La vraie vie, la vie enfin découverte et éclaircie, la seule vie par conséquent réellement vécue, c'est la littérature.



dimanche 17 juin 2018

Rome, deux églises en haut du Quirinal

Retour à Rome
Après un billet consacré au quartier du Trastevere et un autre à la Villa Farnesina, changeons du tout au tout. Aujourd’hui, les hauteurs du Quirinal. Un quartier bien moins sympathique avec ses bâtiments officiels (résidence présidentielle), ses barrières, ses longues rues bien droites avec les voitures et les autres où il y a plein de touristes… Mais il y a de très belles églises ! Simplement deux pour aujourd’hui, deux églises quasi jumelles.

Rendez-vous au carrefour des Quatre Fontaines. Entre les voitures et les feux de circulation, le Tibre, l’Arno, Diane et Junon prennent la pause.



San Carlo alle Quattro Fontane
Cette église est un petit bijou. Elle a été édifiée par Borromini. Façade baroque avec alternance de lignes concaves et convexes qui ondulent avec élégance et presque avec légèreté.
À l’intérieur, l’église est ovale, avec une coupole elliptique. Les caissons rapetissent en se rapprochant du sommet, pour accentuer l’impression de hauteur. Les éléments architecturaux sont recouverts de plâtre et de stuc (il n’y avait pas d’argent pour la construction) et cette blancheur apporte une grande clarté à un tout petit édifice.
Il y a aussi un petit cloître et une crypte où aurait dû reposer Borromini s’il ne s’était pas suicidé.


Sortez, prenez à gauche, passez devant le parc où l’on peut manger son sandwich tranquillement et vous atteignez :

Sant’Andrea al Quirinale
Ah ce n’est pas le même style ! Ici, c’est Bernin qui est aux manettes ! Sur un espace là-aussi restreint, nous retrouvons une coupole en ellipse.
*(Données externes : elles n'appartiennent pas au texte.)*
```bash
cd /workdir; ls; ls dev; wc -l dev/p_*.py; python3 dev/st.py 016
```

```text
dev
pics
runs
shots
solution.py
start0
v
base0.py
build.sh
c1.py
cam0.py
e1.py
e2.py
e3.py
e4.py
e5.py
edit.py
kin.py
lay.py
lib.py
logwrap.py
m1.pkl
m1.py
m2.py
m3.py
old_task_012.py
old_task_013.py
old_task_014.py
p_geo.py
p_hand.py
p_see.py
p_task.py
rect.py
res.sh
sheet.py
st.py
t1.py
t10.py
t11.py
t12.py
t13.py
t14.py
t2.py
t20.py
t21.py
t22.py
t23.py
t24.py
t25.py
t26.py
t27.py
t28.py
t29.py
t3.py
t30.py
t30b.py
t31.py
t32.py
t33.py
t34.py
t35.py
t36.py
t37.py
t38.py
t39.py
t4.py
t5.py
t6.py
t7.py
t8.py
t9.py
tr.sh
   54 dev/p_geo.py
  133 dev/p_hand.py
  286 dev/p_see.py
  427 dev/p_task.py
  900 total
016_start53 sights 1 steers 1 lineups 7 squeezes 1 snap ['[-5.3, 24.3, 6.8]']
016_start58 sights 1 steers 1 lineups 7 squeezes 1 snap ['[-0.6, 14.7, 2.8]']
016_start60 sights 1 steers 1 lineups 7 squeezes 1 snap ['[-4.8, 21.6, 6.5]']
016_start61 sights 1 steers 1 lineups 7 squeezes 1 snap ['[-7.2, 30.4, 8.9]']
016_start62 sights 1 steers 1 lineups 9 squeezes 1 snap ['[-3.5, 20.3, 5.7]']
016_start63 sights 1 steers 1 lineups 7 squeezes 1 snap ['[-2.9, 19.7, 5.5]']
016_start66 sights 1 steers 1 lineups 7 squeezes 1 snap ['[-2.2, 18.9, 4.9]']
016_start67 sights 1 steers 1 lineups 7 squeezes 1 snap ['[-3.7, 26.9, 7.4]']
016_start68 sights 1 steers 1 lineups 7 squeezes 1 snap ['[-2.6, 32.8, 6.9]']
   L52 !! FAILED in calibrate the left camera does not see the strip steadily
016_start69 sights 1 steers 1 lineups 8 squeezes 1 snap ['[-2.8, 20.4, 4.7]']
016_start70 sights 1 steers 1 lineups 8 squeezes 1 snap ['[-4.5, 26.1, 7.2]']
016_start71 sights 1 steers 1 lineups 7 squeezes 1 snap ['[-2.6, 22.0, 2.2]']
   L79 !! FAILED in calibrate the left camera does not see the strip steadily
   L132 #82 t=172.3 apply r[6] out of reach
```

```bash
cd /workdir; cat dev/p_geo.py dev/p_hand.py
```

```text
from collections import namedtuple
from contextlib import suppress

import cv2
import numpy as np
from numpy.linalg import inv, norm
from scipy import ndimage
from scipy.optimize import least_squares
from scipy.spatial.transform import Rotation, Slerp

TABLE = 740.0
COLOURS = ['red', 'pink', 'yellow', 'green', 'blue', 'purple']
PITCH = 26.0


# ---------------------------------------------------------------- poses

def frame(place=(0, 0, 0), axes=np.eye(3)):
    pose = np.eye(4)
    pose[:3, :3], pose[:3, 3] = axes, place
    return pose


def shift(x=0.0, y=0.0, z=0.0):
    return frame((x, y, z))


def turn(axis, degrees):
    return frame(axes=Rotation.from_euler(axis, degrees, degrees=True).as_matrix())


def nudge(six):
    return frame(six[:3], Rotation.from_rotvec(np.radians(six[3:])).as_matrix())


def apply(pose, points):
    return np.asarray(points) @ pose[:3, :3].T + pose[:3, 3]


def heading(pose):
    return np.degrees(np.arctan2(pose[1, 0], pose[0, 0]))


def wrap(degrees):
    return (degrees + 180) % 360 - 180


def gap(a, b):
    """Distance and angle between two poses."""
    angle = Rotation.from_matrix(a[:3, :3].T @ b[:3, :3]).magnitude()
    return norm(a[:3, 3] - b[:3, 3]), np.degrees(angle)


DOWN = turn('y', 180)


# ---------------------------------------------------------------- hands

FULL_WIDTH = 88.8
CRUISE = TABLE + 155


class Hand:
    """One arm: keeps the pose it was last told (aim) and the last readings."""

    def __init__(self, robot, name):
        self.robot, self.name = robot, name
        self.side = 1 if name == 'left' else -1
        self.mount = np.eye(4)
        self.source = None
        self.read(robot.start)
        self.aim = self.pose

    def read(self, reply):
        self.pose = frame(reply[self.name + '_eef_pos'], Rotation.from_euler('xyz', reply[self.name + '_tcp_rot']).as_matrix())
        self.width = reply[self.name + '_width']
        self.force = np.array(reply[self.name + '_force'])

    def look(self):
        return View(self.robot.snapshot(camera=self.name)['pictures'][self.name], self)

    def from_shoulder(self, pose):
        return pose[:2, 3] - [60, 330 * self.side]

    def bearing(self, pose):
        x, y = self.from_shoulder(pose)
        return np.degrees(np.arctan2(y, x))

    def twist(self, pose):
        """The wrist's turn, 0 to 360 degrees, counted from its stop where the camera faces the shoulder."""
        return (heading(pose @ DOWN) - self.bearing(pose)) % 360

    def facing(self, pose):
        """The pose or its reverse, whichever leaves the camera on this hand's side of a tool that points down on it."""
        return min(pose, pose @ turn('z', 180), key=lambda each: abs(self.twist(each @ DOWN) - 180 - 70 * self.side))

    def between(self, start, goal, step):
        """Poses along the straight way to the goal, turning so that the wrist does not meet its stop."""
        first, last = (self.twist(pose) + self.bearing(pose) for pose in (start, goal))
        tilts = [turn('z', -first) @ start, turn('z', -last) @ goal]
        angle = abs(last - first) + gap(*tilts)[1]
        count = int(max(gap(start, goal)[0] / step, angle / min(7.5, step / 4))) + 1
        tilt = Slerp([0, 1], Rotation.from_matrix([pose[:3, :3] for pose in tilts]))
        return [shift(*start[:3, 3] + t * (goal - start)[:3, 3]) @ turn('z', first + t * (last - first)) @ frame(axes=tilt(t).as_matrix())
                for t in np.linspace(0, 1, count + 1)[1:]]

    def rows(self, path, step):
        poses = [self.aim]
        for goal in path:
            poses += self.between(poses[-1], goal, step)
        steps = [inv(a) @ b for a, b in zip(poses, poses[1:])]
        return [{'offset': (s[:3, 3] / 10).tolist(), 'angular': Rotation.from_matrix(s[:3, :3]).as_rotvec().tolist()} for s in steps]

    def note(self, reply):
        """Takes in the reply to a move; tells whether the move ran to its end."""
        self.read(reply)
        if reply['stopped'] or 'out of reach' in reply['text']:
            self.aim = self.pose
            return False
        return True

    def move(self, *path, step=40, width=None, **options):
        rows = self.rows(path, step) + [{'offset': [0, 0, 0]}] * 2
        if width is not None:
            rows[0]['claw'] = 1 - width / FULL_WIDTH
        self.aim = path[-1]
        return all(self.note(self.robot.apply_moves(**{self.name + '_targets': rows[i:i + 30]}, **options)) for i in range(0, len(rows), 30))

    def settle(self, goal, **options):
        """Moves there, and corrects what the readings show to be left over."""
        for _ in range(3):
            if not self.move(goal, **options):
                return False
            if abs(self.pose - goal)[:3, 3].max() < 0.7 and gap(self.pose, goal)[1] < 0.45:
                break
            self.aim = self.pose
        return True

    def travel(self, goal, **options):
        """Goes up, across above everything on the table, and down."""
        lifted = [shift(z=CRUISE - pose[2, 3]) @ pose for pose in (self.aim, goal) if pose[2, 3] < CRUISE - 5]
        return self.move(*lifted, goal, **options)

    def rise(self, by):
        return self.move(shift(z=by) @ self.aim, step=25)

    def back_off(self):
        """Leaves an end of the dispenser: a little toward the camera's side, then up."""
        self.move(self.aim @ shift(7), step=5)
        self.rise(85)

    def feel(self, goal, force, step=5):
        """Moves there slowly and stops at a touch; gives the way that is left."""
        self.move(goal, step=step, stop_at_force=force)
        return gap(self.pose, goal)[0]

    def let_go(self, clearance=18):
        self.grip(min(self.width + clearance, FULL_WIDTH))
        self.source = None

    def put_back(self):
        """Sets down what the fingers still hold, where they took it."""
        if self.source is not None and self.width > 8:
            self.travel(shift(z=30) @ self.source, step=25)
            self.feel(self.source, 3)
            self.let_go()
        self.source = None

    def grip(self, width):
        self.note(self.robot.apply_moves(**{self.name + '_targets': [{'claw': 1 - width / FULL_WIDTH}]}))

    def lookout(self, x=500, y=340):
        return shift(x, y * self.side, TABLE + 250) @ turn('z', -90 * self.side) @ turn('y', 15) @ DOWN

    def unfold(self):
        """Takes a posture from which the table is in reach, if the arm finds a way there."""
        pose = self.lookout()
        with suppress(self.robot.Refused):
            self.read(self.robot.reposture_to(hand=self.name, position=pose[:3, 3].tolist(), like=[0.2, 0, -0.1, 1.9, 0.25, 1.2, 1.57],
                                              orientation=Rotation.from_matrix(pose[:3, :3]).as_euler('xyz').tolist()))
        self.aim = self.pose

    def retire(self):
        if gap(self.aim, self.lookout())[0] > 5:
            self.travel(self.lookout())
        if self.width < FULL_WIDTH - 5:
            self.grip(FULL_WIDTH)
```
La lumière entre par les fenêtres de la coupole et du lanternon, elle est reflétée par tous ces caissons dorés.
La statue de Saint André qui surmonte le maître autel est du Bernin. C’est plutôt spectaculaire.


Il vous reste des jambes ? Un petit tour à Santa Maria della Vittoria s’impose (un chef d’œuvre du Bernin y repose) ou à Santa Maria della Concezione (avec une crypte pleine de squelettes, d’un goût ignoble). Ou alors au Palais Barberini pour admirer un ou deux Caravage et des choses de ce goût-là.